Personal information
- Full name: William Lofts Cornwell
- Born: 27 August 1838 Bottisham, Cambridgeshire, England
- Died: 21 April 1915 (aged 76) Bottisham, Cambridgeshire, England
- Batting: Unknown
- Role: Wicket-keeper

Domestic team information
- 1864–1868: Cambridgeshire

Career statistics
| Competition | First-class |
| Matches | 5 |
| Runs scored | 22 |
| Batting average | 4.40 |
| 100s/50s | –/– |
| Top score | 12 |
| Catches/stumpings | 3/1 |
- Source: Cricinfo, 23 May 2022

= William Cornwell (cricketer) =

English cricketer

William Lofts Cornwell (27 August 1838 — 21 April 1915) was an English first-class cricketer.

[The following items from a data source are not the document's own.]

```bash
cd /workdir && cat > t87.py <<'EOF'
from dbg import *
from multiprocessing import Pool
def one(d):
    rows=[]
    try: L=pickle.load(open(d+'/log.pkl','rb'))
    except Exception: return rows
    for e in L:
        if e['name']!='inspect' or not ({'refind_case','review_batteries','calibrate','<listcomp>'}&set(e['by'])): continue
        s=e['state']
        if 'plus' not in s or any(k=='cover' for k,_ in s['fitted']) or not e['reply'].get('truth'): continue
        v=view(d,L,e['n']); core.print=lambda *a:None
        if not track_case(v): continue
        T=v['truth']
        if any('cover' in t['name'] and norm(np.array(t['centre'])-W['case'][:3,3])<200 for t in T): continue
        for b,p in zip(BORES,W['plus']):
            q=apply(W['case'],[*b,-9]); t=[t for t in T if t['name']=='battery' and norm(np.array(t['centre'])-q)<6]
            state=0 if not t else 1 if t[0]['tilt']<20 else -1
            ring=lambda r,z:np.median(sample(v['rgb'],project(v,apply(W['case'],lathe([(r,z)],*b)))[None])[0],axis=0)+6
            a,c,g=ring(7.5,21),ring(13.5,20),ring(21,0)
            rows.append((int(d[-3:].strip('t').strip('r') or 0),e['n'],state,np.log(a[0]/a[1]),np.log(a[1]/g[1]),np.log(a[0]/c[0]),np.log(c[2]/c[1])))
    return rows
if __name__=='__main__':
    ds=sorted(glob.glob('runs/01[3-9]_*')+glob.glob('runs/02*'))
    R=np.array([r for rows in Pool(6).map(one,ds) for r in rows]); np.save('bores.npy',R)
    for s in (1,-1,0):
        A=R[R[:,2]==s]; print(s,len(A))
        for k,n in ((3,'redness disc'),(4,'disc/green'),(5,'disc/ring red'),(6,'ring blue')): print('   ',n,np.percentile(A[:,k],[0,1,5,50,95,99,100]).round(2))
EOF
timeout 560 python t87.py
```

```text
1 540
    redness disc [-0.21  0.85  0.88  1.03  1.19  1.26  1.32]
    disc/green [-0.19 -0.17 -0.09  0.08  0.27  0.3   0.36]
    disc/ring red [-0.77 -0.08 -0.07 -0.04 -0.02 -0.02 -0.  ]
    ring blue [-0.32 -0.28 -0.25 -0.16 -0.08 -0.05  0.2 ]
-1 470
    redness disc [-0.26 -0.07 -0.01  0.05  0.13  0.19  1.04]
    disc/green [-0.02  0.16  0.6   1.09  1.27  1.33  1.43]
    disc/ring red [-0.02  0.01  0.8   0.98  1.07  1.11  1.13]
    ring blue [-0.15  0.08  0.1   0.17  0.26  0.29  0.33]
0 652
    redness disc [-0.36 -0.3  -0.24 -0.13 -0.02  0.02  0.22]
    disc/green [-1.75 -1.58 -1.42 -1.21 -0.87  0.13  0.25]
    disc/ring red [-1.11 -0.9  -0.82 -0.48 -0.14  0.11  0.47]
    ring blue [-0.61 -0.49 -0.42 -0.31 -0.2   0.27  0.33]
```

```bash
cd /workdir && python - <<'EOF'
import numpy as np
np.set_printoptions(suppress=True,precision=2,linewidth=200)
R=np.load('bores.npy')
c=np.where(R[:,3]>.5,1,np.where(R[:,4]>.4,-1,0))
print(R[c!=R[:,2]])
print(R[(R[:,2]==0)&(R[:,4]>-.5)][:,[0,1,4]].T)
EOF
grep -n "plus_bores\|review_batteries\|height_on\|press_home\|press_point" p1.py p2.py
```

Cornwell as born in August 1838 at Bottisham, Cambridgeshire. He was active in Cambridgeshire cricket following the demise of the Cambridge Town and County Club in 1848. A middle-order batsman and wicket-keeper, he played first-class cricket for Cambridgeshire on five occasions between 1864 and 1868, beginning with his debut against Yorkshire at Parker's Piece. His five first-class matches yielded him just 22 runs with a highest score of 12, while in his capacity as wicket-keeper he took three catches and made a single stumping. Outside of cricket, Cornwell was employed as a servant at the University of Cambridge by St John's College. He died at Bottisham in April 1915, two hours after falling ill.